One policeman was killed and two were wounded in an operation to destroy a group of gunmen in Dagestan’s Karabudakhkent district on April 18, ITAR-Tass reported. The news agency quoted the chief physician of the hospital in the settlement of Karabudakhkent as saying that the body of the slain policeman was in the hospital and the two injured men were taken to Makhachkala for treatment. Police said earlier in the day that five to ten gunmen, some of them on the wanted list for terrorist crimes, were hiding in the woodland near the village of Gubden.
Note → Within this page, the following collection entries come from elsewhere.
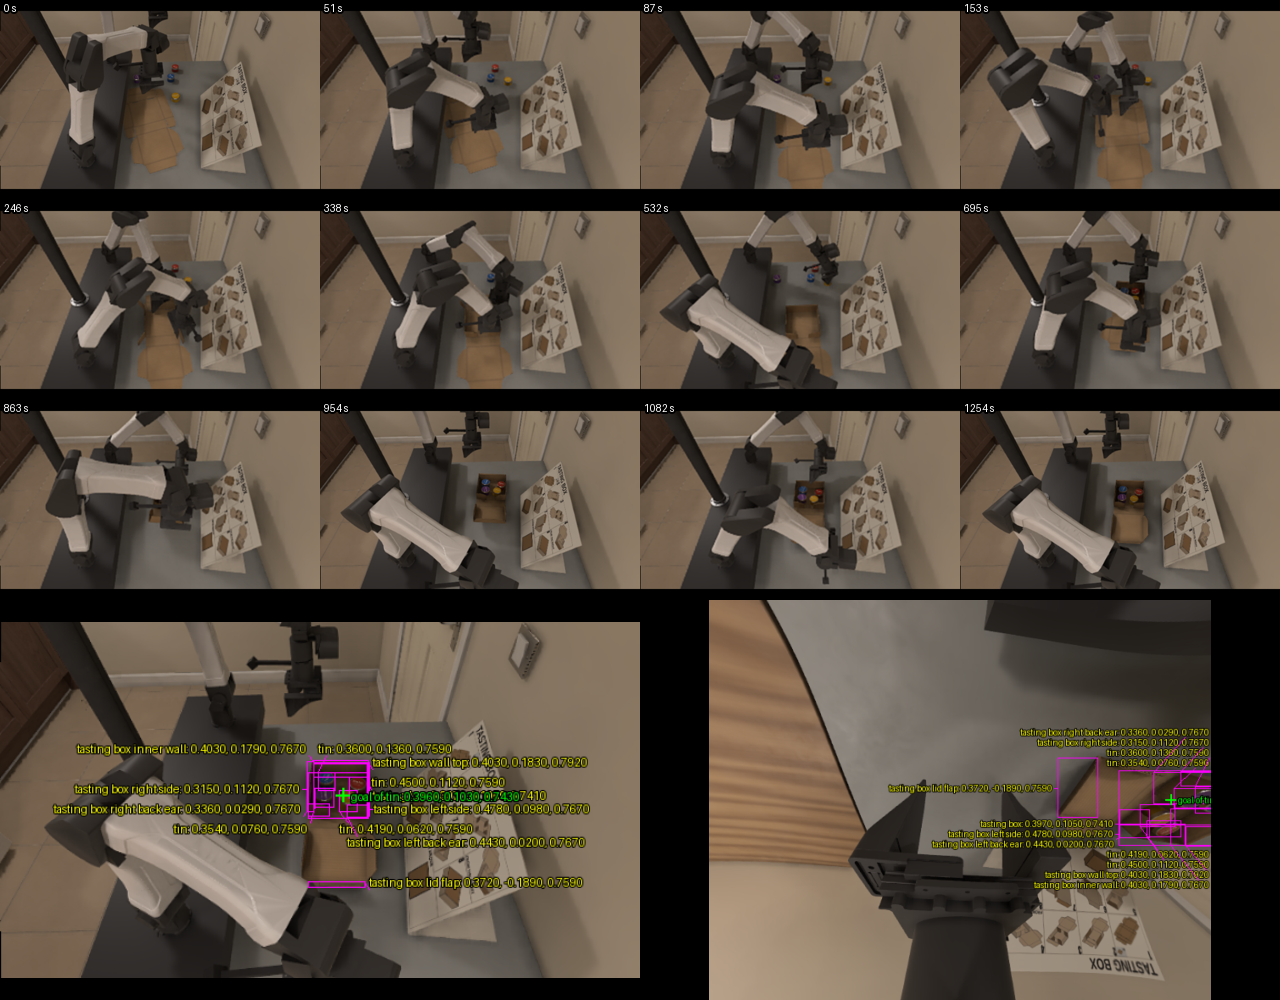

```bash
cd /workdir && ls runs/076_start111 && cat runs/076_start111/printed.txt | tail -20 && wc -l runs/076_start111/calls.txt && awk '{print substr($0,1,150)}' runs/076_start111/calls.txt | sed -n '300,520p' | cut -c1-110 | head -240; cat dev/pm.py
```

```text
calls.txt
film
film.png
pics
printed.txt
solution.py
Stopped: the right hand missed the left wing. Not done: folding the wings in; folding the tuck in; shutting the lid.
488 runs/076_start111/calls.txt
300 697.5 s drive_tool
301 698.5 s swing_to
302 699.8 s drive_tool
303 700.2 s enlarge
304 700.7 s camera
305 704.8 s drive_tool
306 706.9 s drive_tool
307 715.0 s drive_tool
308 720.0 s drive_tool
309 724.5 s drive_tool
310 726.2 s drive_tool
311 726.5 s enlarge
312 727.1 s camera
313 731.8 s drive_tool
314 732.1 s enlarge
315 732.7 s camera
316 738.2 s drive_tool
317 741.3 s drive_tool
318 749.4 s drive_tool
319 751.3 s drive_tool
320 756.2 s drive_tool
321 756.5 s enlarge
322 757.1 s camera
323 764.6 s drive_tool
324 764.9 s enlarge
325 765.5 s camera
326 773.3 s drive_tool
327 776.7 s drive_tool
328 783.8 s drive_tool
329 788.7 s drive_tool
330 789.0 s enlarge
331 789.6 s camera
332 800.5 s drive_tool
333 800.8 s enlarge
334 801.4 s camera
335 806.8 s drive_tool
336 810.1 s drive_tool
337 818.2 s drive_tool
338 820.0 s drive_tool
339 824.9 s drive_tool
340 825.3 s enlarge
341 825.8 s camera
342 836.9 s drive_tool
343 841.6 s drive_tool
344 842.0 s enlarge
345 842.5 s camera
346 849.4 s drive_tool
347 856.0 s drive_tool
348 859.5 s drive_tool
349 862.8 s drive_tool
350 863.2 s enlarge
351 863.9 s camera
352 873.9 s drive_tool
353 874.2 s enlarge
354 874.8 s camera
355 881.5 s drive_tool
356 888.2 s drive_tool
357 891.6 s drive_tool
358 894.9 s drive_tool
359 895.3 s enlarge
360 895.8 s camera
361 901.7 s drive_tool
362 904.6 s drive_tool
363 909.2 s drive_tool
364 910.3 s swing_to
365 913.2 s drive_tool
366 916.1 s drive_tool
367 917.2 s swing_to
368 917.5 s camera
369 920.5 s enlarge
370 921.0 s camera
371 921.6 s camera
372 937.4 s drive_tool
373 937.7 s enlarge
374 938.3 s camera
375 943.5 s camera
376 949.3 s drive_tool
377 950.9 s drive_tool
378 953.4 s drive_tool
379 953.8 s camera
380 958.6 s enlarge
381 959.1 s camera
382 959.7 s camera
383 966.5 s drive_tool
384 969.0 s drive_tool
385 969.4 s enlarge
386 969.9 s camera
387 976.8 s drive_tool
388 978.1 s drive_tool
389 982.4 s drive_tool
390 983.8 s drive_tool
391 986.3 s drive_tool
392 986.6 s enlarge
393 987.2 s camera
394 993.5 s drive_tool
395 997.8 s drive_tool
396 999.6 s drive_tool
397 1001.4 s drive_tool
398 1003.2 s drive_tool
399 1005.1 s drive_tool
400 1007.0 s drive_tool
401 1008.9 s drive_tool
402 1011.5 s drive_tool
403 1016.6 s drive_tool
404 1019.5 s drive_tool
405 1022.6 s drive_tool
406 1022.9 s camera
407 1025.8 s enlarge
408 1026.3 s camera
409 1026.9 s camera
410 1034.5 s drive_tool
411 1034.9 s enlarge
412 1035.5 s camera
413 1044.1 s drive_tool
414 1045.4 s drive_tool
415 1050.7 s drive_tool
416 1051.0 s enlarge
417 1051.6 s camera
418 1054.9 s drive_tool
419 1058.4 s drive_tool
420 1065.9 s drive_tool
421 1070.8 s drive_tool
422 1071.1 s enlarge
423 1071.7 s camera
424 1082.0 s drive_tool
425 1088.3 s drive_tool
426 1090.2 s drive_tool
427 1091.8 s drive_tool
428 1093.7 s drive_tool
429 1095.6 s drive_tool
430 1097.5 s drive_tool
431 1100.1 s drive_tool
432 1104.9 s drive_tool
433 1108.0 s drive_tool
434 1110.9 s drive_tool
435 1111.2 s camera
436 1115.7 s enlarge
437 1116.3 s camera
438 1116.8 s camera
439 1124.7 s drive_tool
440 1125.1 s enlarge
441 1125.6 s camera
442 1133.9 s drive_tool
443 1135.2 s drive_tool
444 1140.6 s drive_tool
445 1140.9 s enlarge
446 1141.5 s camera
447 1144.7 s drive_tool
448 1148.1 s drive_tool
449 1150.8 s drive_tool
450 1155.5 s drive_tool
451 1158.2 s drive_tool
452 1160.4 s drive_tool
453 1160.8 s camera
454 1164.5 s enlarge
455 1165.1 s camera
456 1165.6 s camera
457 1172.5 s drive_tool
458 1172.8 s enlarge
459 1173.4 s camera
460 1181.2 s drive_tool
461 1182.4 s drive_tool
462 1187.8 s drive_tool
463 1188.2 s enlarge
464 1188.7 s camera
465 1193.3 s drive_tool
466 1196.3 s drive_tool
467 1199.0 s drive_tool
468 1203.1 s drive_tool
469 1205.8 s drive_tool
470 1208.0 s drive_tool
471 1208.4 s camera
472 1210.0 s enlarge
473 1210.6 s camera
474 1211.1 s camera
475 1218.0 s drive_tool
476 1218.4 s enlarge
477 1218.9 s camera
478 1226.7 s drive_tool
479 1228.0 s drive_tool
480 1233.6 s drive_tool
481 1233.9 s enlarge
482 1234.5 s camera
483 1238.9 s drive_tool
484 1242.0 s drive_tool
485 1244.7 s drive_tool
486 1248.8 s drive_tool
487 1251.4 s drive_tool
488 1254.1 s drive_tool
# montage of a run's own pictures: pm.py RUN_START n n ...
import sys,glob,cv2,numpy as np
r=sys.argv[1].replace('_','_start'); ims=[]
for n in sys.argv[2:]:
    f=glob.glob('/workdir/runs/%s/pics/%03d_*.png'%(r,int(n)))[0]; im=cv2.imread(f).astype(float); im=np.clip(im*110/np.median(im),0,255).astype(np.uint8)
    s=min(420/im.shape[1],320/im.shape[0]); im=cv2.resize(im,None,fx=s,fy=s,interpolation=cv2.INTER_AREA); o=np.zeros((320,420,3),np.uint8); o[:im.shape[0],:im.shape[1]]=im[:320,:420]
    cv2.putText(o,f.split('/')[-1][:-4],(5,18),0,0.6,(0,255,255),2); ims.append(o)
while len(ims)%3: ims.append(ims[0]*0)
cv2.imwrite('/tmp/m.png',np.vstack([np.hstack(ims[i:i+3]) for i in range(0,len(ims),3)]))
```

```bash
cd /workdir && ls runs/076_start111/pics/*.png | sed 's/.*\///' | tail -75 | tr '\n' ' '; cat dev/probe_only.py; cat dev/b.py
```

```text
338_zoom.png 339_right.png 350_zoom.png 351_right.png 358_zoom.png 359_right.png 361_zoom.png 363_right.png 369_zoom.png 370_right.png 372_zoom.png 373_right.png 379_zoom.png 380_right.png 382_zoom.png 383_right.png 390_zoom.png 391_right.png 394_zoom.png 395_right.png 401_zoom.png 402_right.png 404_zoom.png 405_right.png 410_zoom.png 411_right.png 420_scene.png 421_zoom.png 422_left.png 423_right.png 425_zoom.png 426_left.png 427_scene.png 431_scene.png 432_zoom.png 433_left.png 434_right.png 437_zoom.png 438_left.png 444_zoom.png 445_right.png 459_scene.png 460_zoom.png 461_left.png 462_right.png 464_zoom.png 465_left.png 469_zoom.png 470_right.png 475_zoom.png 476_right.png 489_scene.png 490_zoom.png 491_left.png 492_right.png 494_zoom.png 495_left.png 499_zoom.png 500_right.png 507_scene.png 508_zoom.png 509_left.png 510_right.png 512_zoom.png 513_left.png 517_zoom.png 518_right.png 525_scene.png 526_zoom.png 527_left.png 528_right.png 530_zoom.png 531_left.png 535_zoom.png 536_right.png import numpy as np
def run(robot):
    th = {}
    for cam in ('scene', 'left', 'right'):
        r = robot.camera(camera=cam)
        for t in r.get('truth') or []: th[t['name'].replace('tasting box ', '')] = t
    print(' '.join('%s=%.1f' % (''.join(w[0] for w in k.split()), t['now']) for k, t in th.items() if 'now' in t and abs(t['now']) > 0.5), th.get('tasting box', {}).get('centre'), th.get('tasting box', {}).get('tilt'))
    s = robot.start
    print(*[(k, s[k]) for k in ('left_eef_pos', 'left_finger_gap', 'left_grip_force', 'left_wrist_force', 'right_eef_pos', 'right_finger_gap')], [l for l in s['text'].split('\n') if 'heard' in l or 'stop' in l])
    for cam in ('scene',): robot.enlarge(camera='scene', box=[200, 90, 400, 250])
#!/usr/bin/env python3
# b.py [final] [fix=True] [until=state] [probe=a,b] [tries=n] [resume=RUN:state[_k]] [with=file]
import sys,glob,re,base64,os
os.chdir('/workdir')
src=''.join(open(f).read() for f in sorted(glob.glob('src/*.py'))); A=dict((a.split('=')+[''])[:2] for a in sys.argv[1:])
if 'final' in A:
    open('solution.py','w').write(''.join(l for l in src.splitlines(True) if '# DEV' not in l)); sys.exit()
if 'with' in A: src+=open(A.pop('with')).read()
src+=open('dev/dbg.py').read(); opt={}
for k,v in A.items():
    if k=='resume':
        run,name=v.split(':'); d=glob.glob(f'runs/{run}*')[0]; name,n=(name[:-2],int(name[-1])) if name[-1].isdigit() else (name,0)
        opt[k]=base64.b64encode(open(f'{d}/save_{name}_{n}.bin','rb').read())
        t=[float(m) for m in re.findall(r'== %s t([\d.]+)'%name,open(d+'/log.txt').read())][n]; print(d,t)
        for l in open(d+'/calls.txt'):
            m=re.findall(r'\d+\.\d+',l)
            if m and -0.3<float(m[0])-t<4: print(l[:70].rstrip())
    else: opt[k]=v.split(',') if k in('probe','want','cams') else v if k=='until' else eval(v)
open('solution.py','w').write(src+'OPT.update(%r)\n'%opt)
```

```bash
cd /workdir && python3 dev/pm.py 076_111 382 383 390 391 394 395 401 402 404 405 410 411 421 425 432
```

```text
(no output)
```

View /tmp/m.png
The Associated Press on April 18 quoted Dagestan’s Interior Ministry as saying that a shootout erupted when police were seeking to capture or kill a group of what were believed to be more than five suspected militants hiding out in a wooded mountain area near Gubden, about 60 kilometers (40 miles) south of Makhachkala. On April 5, gunmen shot and killed a police officer in charge of investigating economic crimes in Makhachkala (Chechnya Weekly, April 12).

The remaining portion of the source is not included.